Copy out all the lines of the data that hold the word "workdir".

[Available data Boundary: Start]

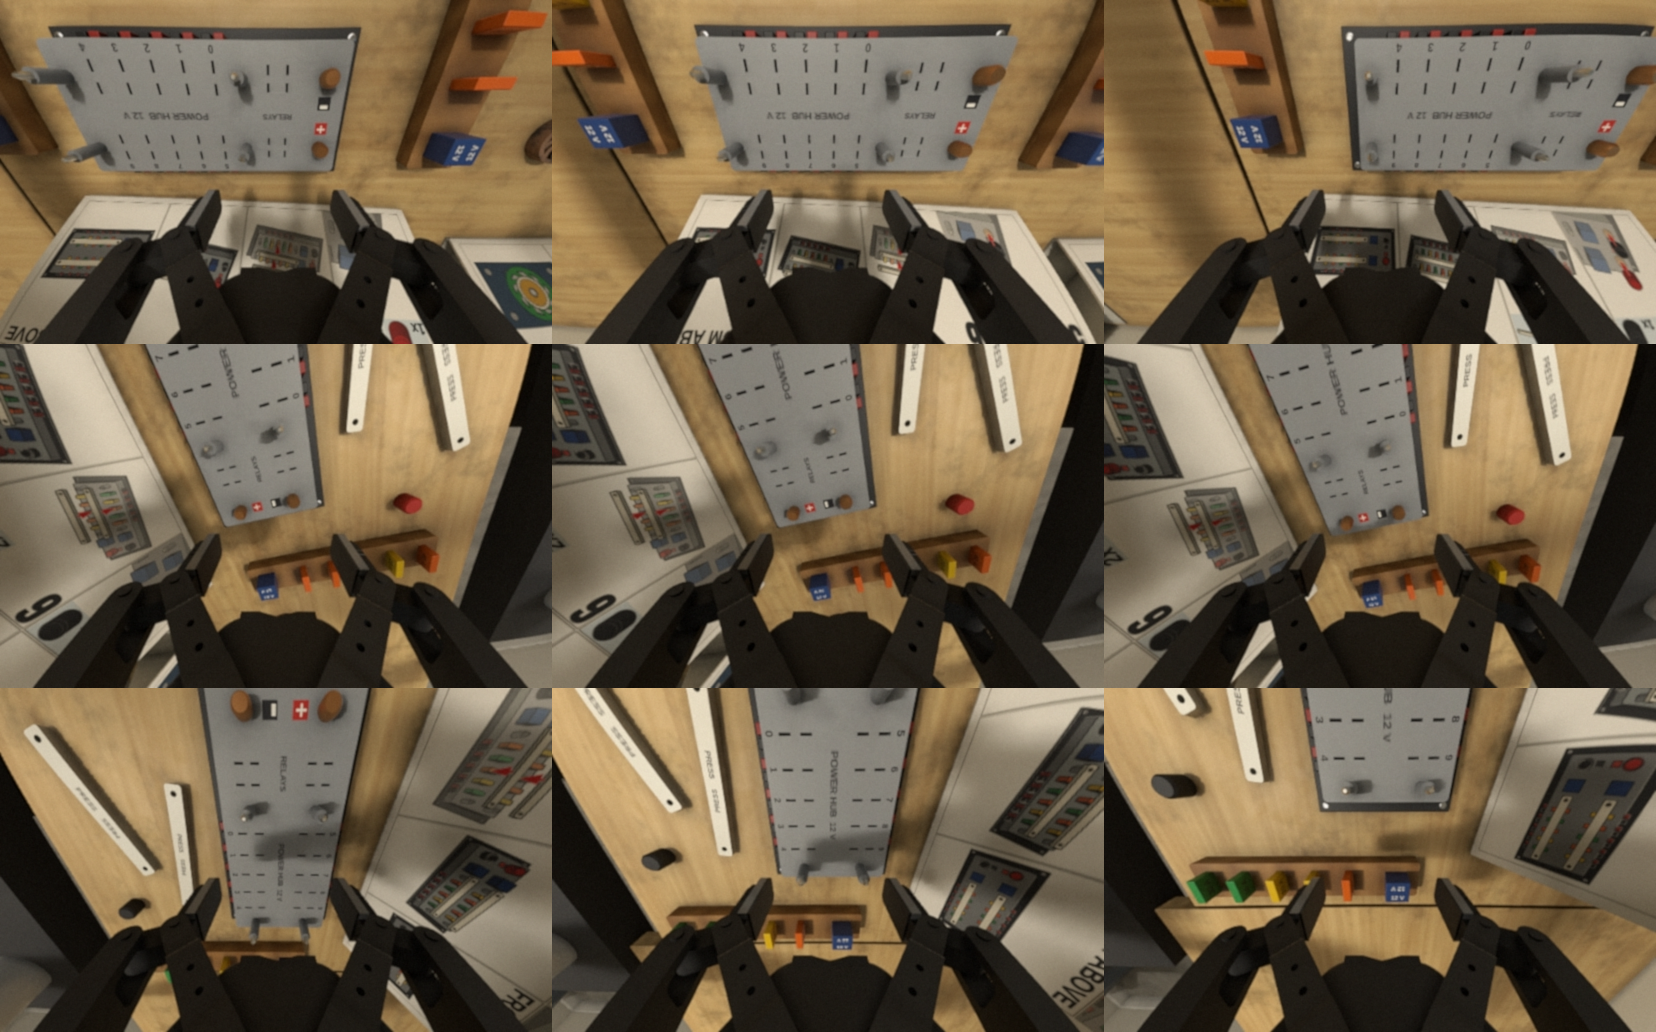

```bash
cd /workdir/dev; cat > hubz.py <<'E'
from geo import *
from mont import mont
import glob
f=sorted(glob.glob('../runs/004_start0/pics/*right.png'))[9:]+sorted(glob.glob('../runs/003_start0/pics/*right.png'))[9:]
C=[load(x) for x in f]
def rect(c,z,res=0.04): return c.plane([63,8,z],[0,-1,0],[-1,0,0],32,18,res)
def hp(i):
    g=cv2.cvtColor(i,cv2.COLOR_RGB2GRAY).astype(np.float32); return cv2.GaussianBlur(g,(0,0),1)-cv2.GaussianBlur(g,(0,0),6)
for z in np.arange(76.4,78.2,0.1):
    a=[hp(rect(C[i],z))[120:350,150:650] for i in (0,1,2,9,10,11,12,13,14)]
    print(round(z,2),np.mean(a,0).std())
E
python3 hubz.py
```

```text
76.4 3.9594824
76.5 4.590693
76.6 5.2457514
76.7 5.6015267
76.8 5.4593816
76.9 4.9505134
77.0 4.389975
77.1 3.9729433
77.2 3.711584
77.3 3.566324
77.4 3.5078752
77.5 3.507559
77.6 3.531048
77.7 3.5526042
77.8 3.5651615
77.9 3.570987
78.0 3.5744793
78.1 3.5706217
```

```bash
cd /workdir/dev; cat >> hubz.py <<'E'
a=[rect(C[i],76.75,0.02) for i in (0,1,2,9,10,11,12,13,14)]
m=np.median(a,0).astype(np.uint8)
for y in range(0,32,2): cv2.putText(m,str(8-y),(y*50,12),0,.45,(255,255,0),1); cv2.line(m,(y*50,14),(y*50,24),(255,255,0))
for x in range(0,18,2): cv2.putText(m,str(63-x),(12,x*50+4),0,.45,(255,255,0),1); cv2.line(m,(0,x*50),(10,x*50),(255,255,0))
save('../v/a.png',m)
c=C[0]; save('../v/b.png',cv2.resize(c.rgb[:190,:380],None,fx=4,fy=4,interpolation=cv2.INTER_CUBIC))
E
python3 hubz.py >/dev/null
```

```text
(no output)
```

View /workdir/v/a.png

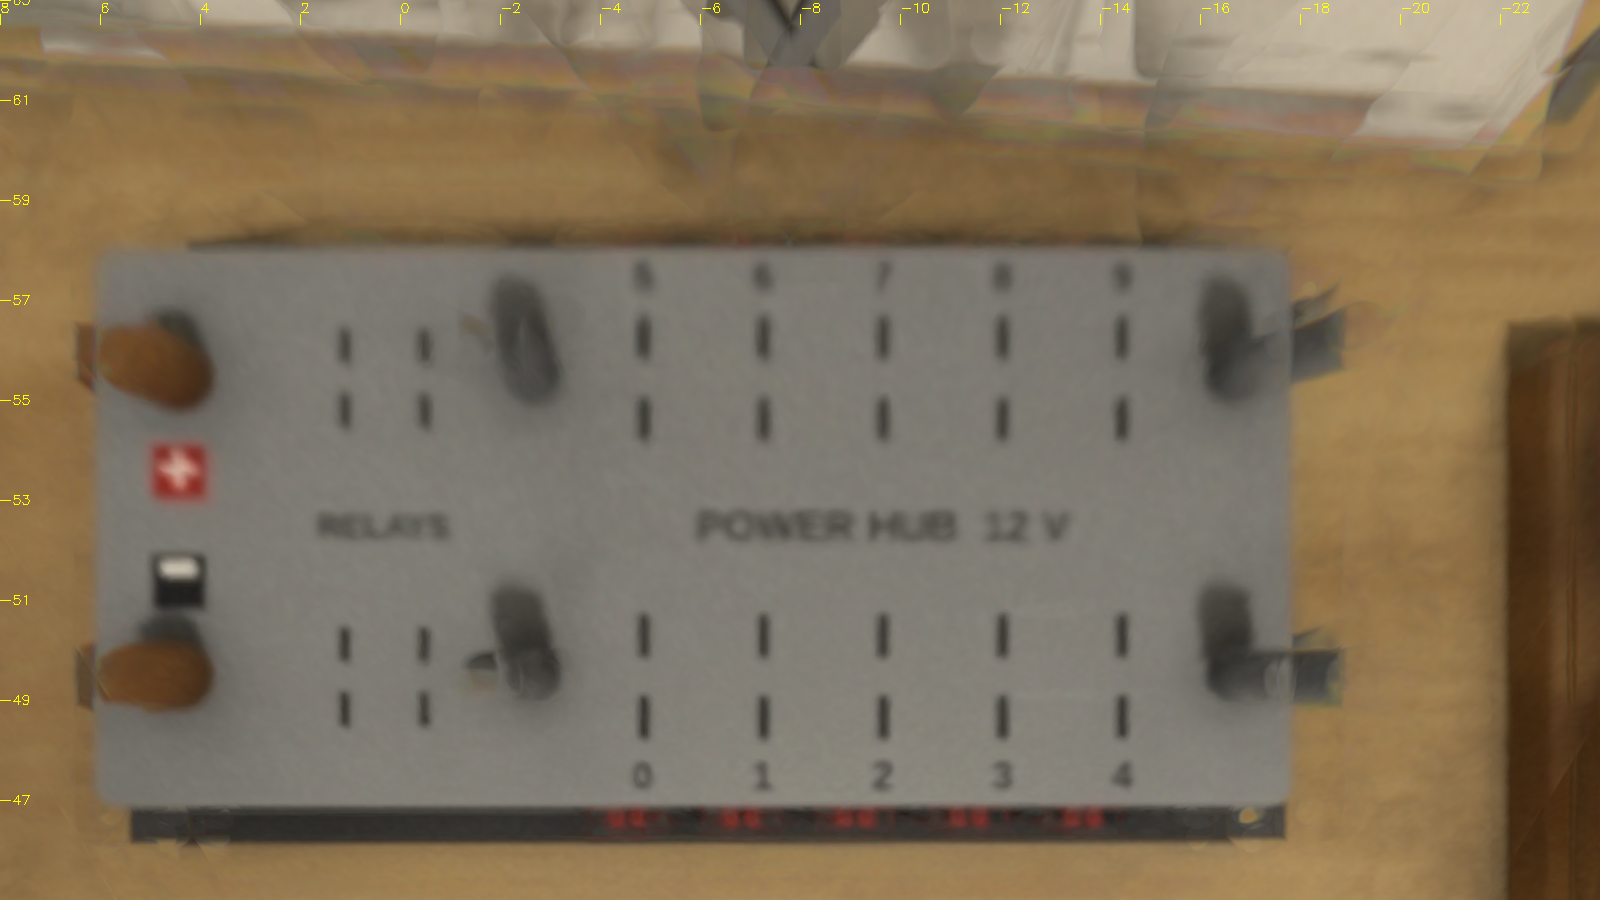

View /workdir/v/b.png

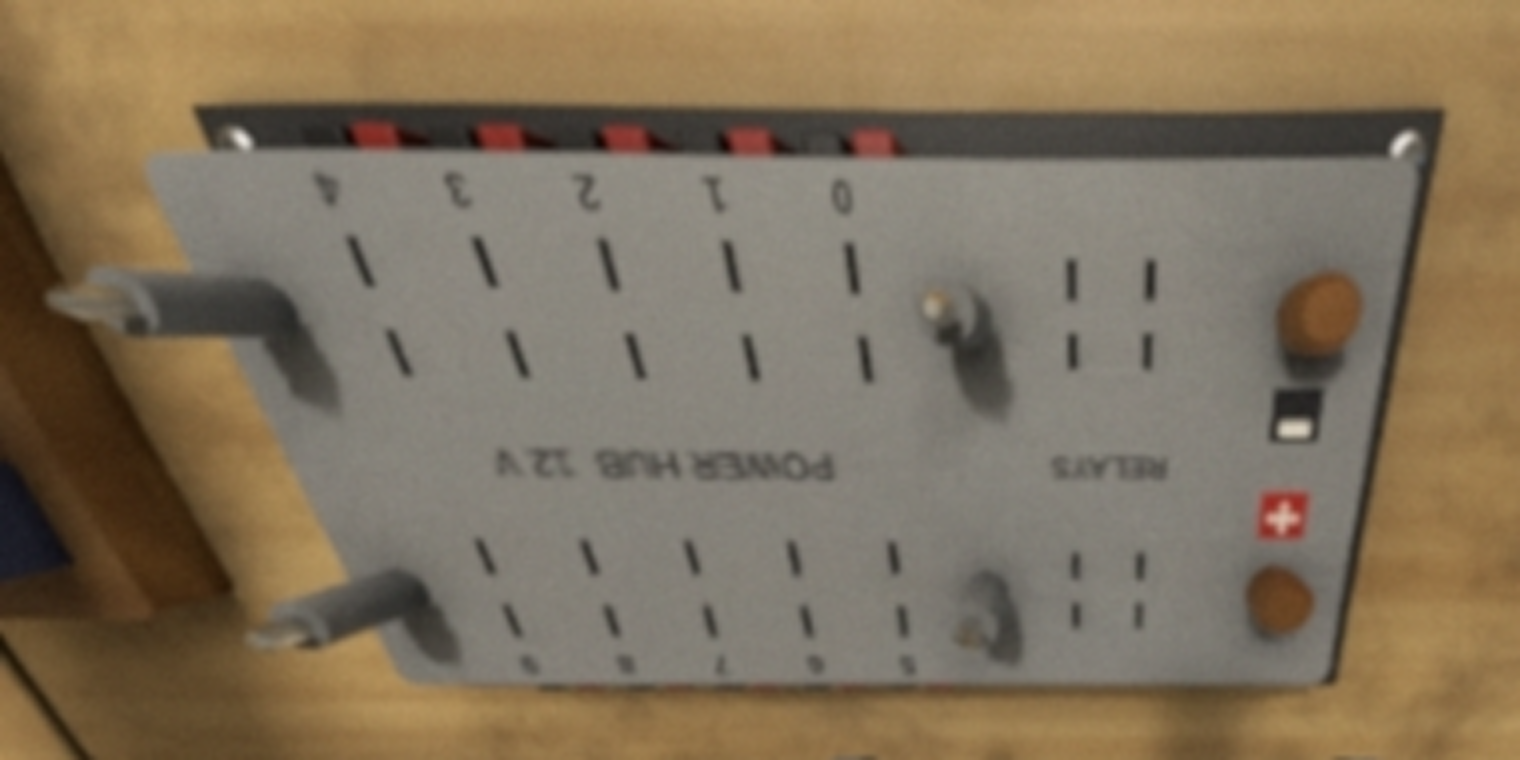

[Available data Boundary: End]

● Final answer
cd /workdir/dev; cat > hubz.py <<'E'
cd /workdir/dev; cat >> hubz.py <<'E'
View /workdir/v/a.png
View /workdir/v/b.png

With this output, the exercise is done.